阪神タイガースの熱狂的なファン文化は、日本の関西地方を象徴する現象の一つです。なぜこれほどまでに多くの関西人が阪神タイガースに情熱を傾けるのでしょうか。国際日本文化研究センター所長の井上章一氏は、この問いに対し、単なるチームの強さだけではない、深い歴史的・文化的背景を指摘しています。特に、1960年代には今ほどファンが多かったわけではなく、地元のテレビ局であるサンテレビがそのファン層拡大に大きな役割を果たしたと論じます。この記事では、井上氏の分析に基づき、阪神タイガースが関西で圧倒的な支持を得るに至った要因を探ります。
阪神タイガースの試合中継で知られるサンテレビの中継車
「万年2位」が築いた「アンチ巨人」のアイデンティティ
1960年代前半、阪神タイガースはセ・リーグで2度の優勝を飾り、その後も1970年代半ばまで比較的強いチームとして、優勝こそ逃すものの、たいてい上位のAクラスを維持していました。特に1968年から1973年にかけては安定した成績を残し、1971年に一時5位に転落した以外は、毎年2位の座を確保し続けました。しかし、この時期、阪神が2位となるたびに常に優勝したのは読売ジャイアンツでした。これは、ジャイアンツが成し遂げた伝説的な9連覇(1965年~1973年)とほぼ重なります。
阪神は常に優勝に手が届きそうなところまで行きますが、最終的には読売の軍門に下るというペナントレースが毎年のように繰り広げられました。この「万年2位」の経験が、皮肉にも阪神を読売ジャイアンツの強力な対抗馬として位置づけることになります。結果として、「アンチ・ジャイアンツ」の筆頭格として、その認識が強く定着していったのです。この「打倒巨人」という共通の目標と、それに伴う一体感が、関西のファンの心を深く掴んでいきました。
甲子園球場のにぎわう阪神タイガース公式グッズ売り場
他の関西球団との比較:南海の衰退と阪急の不人気
1950年代、読売ジャイアンツの最大のライバルと目されたのは、間違いなく南海ホークスでした。両球団は日本シリーズで幾度となく激闘を繰り広げ、1959年を除き、常に読売が勝利を収めていました。結局、読売の名声を高める「二番手」の役割は、南海が担っていたと言えるでしょう。
しかし、1960年代後半になると、南海ホークスは戦力を低下させ、日本シリーズで読売と対決することが難しくなりました。代わってパ・リーグで台頭したのは、同じ関西の阪急ブレーブスです。当時の阪急もまた、読売ジャイアンツの9連覇の壁を打ち破ることはできず、日本一を決める舞台では、ジャイアンツに苦汁をなめさせられ続けました。

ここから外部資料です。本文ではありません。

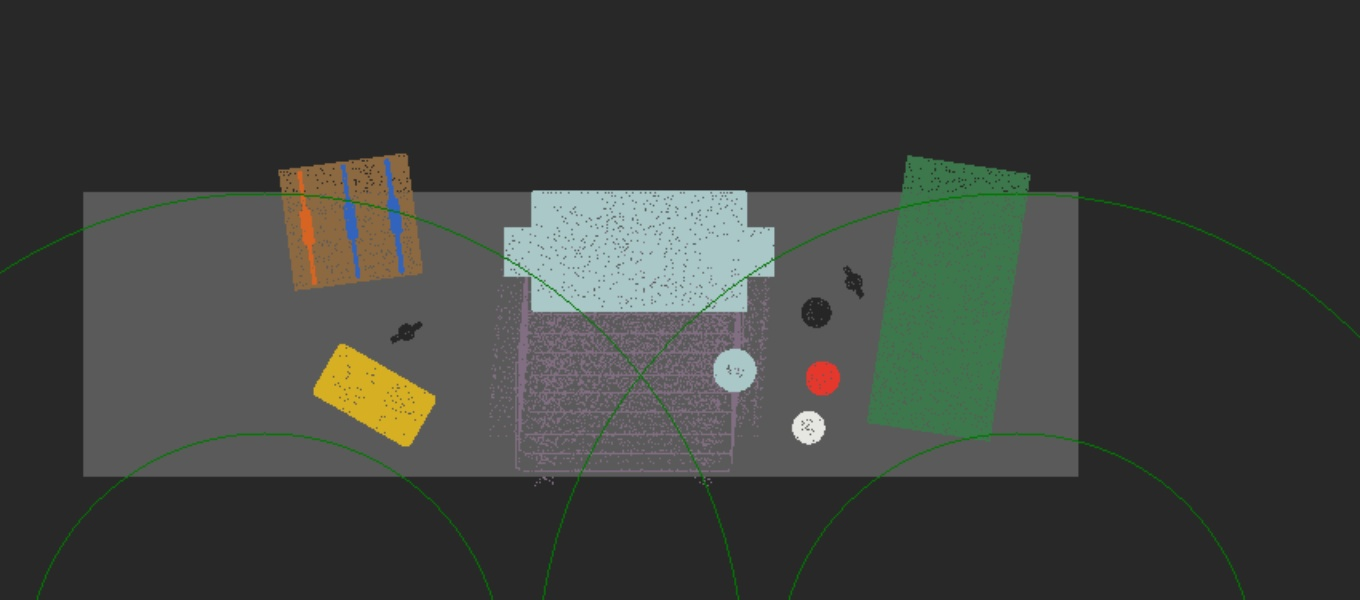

対読売という日本シリーズでの役割は、南海から阪急へと引き継がれました。読売に退けられるというポジションまで、同じ関西の球団として継承されたのです。しかし、だからと言って、阪急の人気が高まることはありませんでした。本拠地である西宮球場(阪急西宮スタジアム)で開催されるリーグ戦には、相変わらず観客が集まらない状況が続いていたのです。この対照的な状況は、阪神タイガースが単に「対読売」という役割だけでなく、地域への強い結びつきや、サンテレビによるきめ細やかな中継などの複合的な要因によって、関西における特別な地位を築き上げたことを示唆しています。阪神は、その歴史の中で、関西人のアイデンティティの一部として深く根付いていったのです。
結論
阪神タイガースが関西でこれほどまでに熱狂的に愛されるのは、単にセ・リーグでの成績や、他球団との競争だけが理由ではありません。1960年代以降、サンテレビの地元密着型の中継がファン層を拡大し、長年にわたる読売ジャイアンツとの対立構造の中で「アンチ巨人」という独自のアイデンティティを確立しました。この「万年2位」の歴史が、かえって阪神を単なるプロ野球チームではなく、関西人の誇りや反骨精神を体現する存在へと昇華させたのです。南海や阪急といった他の関西球団が果たせなかった、地域と一体となる深い絆を阪神は築き上げ、今日までその強力なファンベースを維持し続けています。阪神タイガースの人気は、日本のプロ野球文化、特に地域社会とスポーツが織りなす独特な関係性を象徴していると言えるでしょう。